O secretário-geral da ONU, António Guterres, afirmou que as negociações entre EUA e Irã devem ser retomadas. O primeiro-ministro do Paquistão, mediador central do processo, está em rota por uma série de reuniões com líderes regionais, com visitas programadas à Arábia Saudita, ao Qatar e à Turquia.
Já Donald Trump afirmou em uma série de entrevistas concedidas nas últimas 24 horas que a guerra com o Irã está “perto do fim” e sinalizou que uma nova rodada de negociações de paz pode ocorrer nos próximos dias no Paquistão.
Nos bastidores do bloqueio, um jogo de gato e rato já está em curso entre a frota-sombra iraniana e as forças americanas. Segundo informações do Wall Street Journal, um petroleiro de propriedade chinesa sancionado pelos EUA, o Rich Starry, saiu brevemente pelo Estreito de Ormuz na terça-feira antes de fazer uma inversão de curso no Golfo de Omã, área onde os EUA operam para fazer cumprir o bloqueio, e retornou à borda oriental do Golfo Pérsico, próximo à costa iraniana.
Segundo a Lloyd’s List Intelligence, a embarcação estava falsificando seu sistema de identificação automática entre 3 e 14 de abril, período em que teria tido oportunidade de carregar carga iraniana de forma encoberta. Ao transitar na terça, o navio registrou como ponto de origem a costa dos Emirados Árabes Unidos.
No âmbito diplomático, a China negou ter fornecido apoio militar ao Irã e ameaçou retaliar caso os EUA imponham tarifas com base no que chamou de alegações “puramente fabricadas”. “Se os EUA avançarem com aumentos tarifários sobre a China com base nessas acusações, a China responderá com contramedidas”, disse o porta-voz do Ministério das Relações Exteriores chinês, Lin Jian, em publicação no X.

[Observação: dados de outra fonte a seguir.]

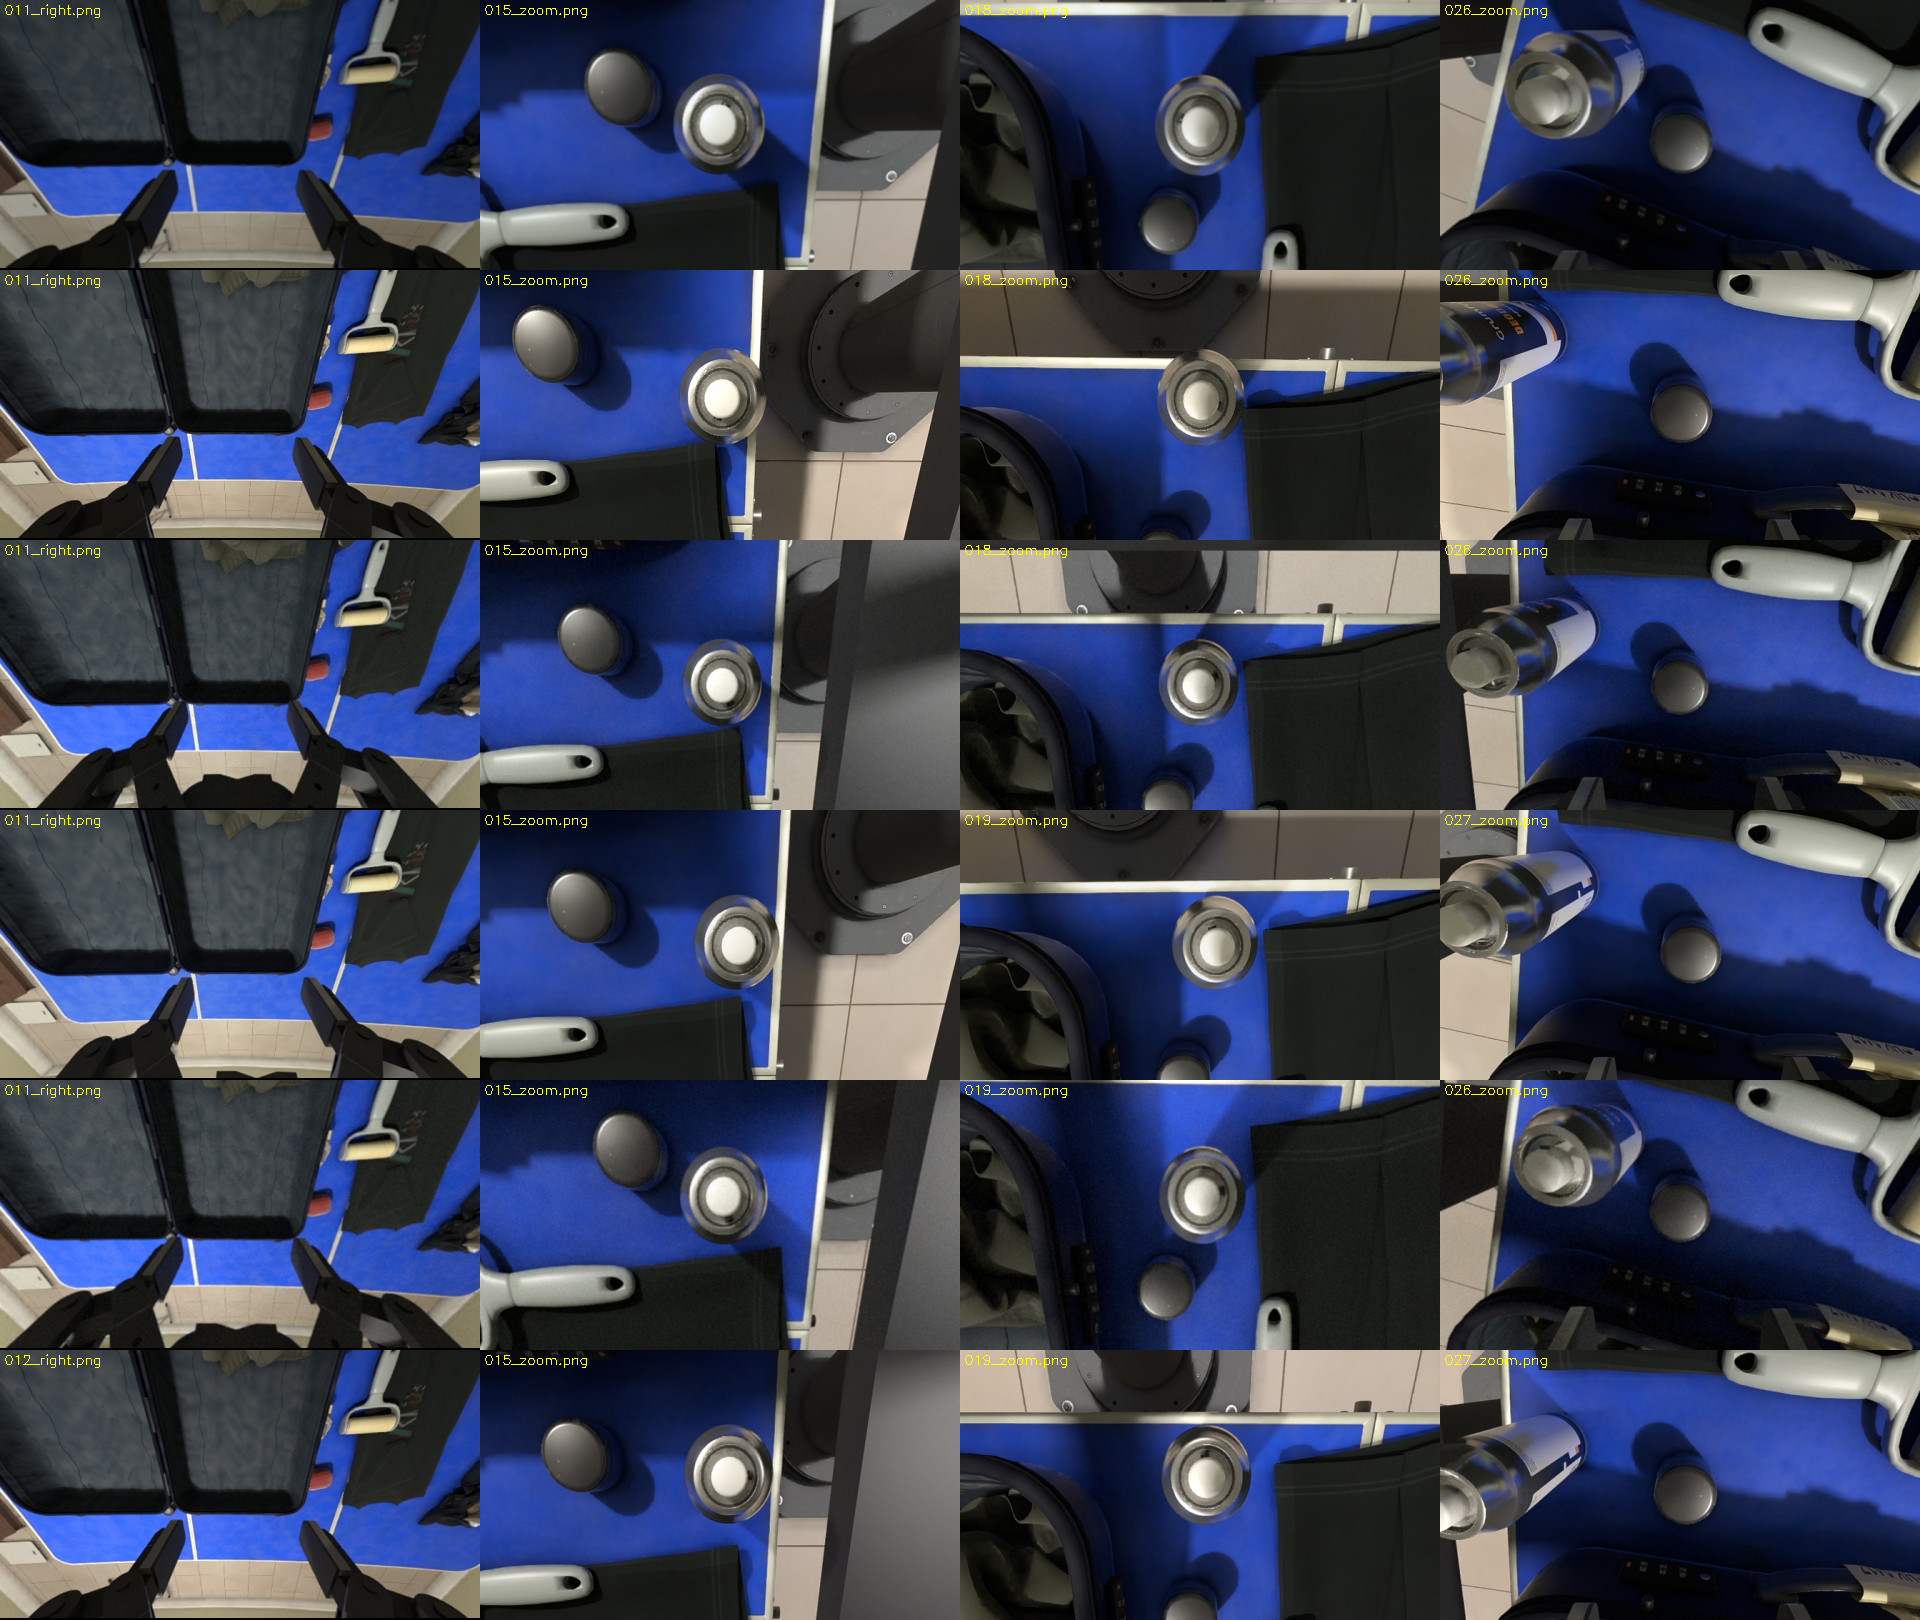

O líder chinês Xi Jinping fez nesta terça-feira seus primeiros comentários públicos sobre a guerra, pedindo respeito ao direito internacional e à integridade territorial dos países do Golfo, segundo a agência estatal Xinhua. Trump e Xi devem se reunir em Pequim no próximo mês, depois de terem adiado a cúpula em razão do conflito com o Irã.
Trump havia dito no domingo à Fox Business que, apesar de relatos sobre o envio de mísseis chineses ao Irã, duvidava que Pequim tivesse agido assim, mas deixou a ameaça no ar: “Se os pegarmos fazendo isso, eles recebem uma tarifa de 50%, o que é uma quantia assombrosa.“
(com agências internacionais)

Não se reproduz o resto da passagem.